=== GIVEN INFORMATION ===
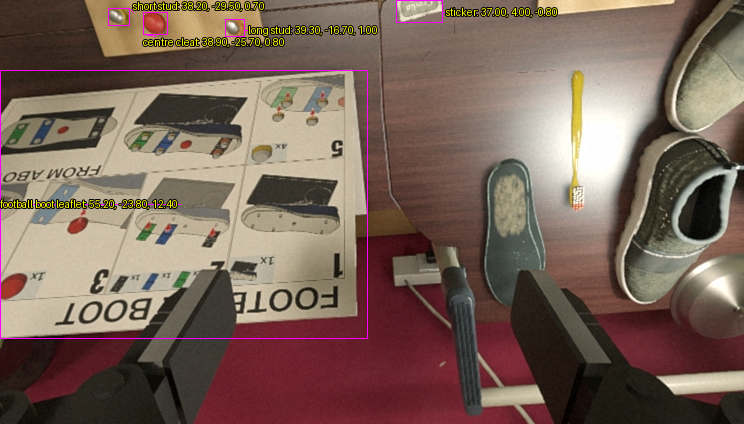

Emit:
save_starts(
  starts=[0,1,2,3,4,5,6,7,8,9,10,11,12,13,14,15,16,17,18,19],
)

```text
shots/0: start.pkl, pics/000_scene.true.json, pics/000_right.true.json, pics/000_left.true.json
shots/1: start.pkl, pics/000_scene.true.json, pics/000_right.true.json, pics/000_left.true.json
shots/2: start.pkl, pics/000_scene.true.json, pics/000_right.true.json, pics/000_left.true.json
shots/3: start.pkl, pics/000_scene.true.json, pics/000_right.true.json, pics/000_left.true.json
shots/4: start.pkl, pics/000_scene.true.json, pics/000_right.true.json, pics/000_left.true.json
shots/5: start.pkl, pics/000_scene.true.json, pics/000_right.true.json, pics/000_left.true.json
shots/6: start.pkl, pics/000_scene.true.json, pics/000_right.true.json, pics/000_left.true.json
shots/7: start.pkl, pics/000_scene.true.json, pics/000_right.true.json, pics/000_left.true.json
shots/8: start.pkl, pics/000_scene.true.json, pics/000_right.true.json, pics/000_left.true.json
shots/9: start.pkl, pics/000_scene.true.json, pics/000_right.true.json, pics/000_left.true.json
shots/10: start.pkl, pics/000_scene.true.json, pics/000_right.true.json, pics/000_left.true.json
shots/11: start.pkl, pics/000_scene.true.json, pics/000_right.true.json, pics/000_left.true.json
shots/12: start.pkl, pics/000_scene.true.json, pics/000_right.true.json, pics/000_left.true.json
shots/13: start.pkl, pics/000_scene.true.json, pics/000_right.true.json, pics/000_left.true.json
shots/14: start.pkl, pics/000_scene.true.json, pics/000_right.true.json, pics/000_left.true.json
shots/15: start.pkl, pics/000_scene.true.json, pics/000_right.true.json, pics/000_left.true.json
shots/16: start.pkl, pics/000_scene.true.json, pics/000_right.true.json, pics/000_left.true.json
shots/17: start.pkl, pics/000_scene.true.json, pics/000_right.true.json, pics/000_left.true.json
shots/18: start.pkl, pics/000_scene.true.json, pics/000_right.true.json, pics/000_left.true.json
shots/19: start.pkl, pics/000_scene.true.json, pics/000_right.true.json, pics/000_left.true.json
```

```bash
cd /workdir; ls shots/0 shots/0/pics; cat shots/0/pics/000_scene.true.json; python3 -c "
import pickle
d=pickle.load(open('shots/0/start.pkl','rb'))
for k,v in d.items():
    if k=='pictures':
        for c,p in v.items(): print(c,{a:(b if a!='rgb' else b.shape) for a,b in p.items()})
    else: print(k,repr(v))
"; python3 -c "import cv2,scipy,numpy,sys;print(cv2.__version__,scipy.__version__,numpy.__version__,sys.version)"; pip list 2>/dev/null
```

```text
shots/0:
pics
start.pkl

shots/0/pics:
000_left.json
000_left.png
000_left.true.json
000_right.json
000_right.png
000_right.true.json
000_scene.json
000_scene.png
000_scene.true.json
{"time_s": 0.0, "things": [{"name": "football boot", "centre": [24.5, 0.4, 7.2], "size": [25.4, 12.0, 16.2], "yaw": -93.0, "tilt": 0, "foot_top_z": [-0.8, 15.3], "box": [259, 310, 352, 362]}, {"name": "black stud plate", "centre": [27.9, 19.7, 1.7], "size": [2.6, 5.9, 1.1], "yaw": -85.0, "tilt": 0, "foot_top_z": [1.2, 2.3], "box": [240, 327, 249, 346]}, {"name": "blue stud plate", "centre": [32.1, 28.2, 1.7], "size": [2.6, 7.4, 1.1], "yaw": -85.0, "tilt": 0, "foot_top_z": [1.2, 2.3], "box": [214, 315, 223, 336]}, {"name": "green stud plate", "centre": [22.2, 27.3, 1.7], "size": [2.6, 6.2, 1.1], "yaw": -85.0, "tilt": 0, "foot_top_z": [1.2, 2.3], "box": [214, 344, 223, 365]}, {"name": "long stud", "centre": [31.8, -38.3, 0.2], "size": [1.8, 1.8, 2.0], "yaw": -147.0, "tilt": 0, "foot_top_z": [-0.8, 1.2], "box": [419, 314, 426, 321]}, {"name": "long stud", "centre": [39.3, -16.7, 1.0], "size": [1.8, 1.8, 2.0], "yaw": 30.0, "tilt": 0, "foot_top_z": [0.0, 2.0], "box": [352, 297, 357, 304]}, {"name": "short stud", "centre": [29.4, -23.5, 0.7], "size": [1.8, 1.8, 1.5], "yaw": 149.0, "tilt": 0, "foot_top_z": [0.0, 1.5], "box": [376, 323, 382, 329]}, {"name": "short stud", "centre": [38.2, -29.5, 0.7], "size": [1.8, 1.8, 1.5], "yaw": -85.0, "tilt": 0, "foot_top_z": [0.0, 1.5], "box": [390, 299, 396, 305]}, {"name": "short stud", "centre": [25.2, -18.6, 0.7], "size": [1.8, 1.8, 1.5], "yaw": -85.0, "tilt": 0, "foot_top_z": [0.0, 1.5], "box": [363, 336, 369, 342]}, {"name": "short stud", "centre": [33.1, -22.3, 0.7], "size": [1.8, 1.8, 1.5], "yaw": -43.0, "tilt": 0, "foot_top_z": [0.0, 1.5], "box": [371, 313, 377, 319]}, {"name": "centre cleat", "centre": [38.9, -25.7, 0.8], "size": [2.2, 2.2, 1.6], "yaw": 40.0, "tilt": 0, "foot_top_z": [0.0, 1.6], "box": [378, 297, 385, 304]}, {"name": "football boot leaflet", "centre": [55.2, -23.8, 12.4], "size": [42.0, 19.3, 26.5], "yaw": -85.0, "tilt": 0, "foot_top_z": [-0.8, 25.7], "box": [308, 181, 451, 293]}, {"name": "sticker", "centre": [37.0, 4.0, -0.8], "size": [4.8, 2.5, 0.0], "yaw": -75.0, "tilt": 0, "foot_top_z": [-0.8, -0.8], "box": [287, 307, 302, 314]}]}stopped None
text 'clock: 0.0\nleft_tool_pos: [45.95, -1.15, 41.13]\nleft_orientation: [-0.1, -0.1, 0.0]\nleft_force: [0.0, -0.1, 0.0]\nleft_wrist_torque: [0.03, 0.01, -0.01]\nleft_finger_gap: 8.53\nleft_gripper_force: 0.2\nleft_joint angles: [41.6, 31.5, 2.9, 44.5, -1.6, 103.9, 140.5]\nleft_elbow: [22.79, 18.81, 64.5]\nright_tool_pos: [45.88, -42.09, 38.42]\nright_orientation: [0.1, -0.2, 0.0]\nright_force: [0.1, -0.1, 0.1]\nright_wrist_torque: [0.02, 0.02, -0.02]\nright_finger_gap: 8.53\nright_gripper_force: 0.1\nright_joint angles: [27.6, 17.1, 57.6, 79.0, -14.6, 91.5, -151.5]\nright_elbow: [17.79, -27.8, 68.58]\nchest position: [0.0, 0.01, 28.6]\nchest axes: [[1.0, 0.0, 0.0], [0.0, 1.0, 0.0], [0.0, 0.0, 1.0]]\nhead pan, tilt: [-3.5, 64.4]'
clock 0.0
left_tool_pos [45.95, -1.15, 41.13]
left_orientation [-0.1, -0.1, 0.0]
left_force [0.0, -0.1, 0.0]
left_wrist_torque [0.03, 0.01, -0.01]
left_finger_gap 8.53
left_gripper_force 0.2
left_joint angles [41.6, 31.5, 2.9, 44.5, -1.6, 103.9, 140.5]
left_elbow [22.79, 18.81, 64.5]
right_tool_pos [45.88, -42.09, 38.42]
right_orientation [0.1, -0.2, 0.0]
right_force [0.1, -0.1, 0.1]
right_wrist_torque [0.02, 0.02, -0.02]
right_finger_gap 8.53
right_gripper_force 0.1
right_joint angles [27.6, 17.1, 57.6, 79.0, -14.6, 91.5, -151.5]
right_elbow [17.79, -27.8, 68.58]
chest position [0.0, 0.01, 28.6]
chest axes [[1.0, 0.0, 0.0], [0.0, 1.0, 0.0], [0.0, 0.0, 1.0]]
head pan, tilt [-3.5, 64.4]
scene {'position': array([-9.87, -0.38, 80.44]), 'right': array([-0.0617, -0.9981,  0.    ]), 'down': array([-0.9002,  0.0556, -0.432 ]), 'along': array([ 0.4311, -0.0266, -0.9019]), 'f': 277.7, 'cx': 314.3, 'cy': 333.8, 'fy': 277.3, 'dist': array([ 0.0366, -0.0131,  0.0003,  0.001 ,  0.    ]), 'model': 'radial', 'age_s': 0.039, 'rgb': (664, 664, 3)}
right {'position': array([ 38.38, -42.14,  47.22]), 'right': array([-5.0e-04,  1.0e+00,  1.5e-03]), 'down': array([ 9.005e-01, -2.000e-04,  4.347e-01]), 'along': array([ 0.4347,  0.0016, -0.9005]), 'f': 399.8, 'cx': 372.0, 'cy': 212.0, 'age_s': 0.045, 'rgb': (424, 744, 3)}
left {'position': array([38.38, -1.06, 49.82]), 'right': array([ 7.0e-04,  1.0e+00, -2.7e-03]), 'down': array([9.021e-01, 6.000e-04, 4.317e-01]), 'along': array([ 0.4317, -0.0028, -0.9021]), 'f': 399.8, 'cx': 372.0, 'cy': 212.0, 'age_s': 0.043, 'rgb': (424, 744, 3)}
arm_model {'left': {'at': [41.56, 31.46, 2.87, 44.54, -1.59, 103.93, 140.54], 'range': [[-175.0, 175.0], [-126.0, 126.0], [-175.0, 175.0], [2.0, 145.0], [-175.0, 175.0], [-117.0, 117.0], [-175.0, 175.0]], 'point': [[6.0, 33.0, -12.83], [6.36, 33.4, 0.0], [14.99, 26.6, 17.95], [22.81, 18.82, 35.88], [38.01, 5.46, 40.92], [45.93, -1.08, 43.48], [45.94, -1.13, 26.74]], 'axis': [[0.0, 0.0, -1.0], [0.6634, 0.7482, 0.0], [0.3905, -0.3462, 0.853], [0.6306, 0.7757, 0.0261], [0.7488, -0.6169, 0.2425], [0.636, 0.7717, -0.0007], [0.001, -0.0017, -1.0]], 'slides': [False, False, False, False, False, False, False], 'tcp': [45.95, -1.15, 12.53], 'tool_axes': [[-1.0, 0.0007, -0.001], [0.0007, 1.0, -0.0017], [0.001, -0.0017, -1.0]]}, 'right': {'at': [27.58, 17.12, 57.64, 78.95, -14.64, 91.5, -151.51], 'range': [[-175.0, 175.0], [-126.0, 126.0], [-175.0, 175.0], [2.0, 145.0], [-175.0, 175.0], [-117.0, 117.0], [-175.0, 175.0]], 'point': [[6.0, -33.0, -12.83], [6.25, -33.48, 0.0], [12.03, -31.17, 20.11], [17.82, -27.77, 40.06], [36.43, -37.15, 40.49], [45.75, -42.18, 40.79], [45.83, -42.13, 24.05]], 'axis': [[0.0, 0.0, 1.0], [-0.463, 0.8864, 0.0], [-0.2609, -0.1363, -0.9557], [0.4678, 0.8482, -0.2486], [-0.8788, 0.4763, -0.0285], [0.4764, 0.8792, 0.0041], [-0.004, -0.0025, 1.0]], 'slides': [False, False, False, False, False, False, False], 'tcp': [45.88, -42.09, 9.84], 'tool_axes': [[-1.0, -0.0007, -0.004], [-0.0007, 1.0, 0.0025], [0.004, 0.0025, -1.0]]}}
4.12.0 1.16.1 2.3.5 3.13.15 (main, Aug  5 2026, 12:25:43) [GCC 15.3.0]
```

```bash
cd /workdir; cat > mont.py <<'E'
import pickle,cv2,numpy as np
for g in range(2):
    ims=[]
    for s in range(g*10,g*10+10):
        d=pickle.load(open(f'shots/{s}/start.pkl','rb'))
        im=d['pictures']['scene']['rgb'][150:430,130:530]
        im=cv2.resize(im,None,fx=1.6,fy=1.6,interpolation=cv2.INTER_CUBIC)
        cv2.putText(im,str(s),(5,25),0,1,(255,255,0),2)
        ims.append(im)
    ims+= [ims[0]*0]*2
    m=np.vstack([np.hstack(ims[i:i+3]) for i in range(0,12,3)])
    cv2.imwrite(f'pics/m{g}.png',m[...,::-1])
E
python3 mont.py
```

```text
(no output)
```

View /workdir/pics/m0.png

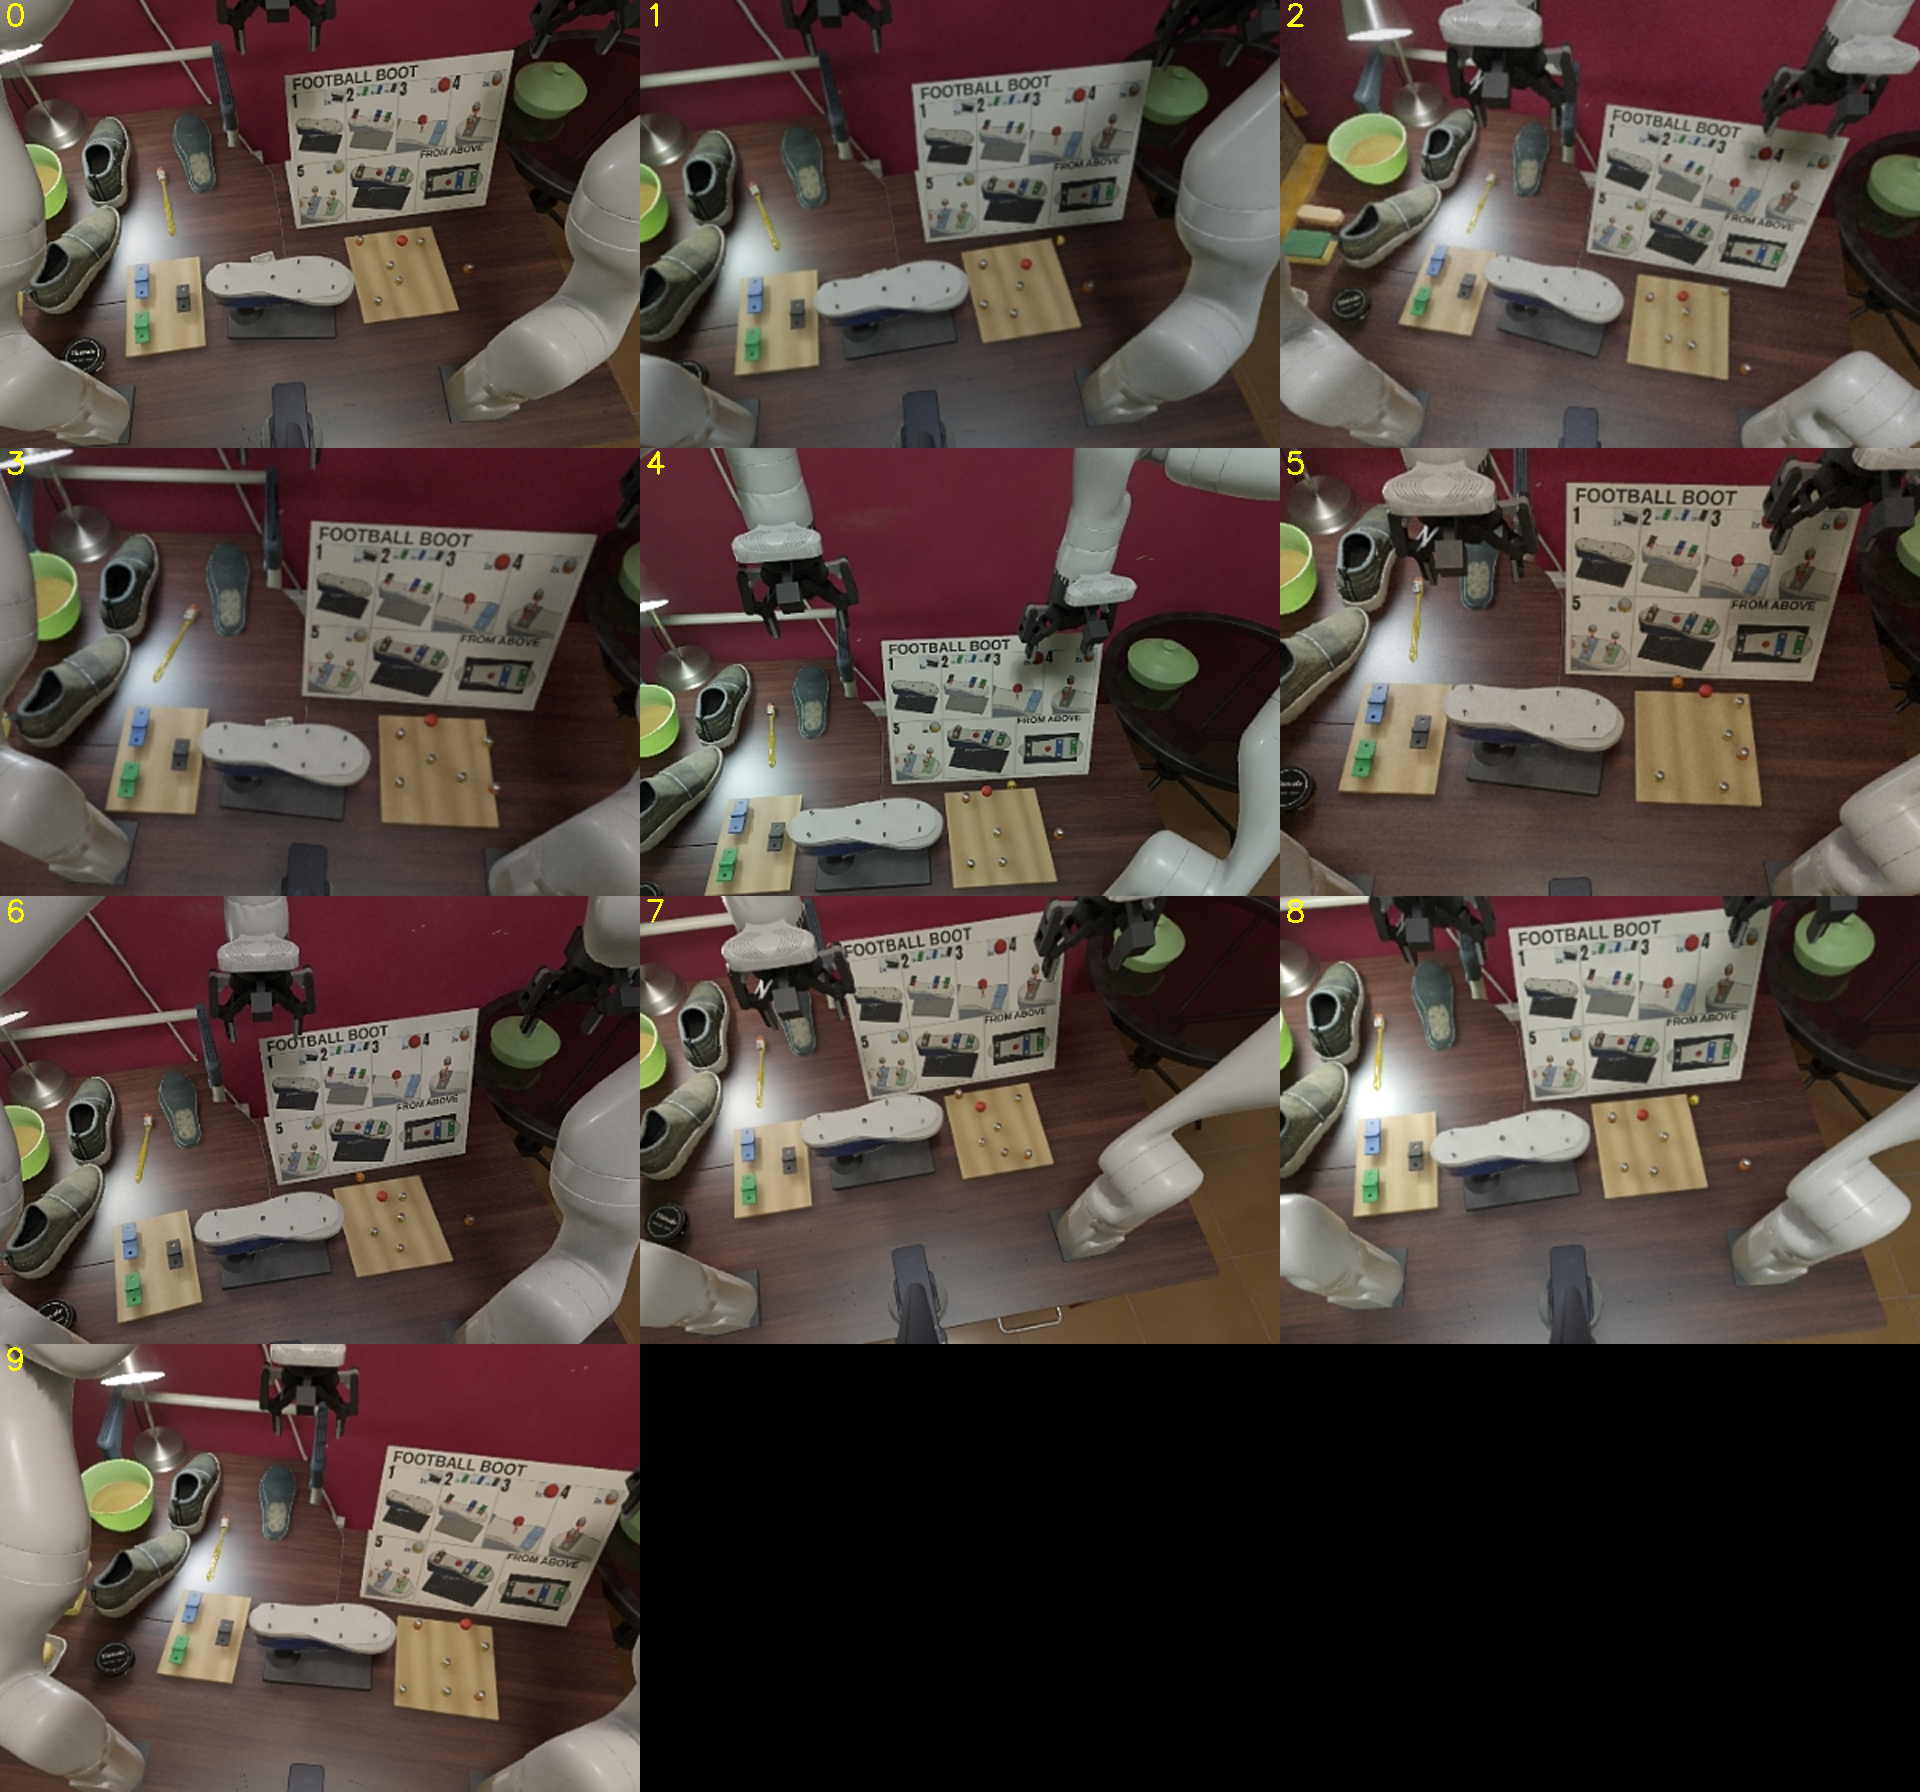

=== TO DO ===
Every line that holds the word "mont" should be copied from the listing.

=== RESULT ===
cd /workdir; cat > mont.py <<'E'
python3 mont.py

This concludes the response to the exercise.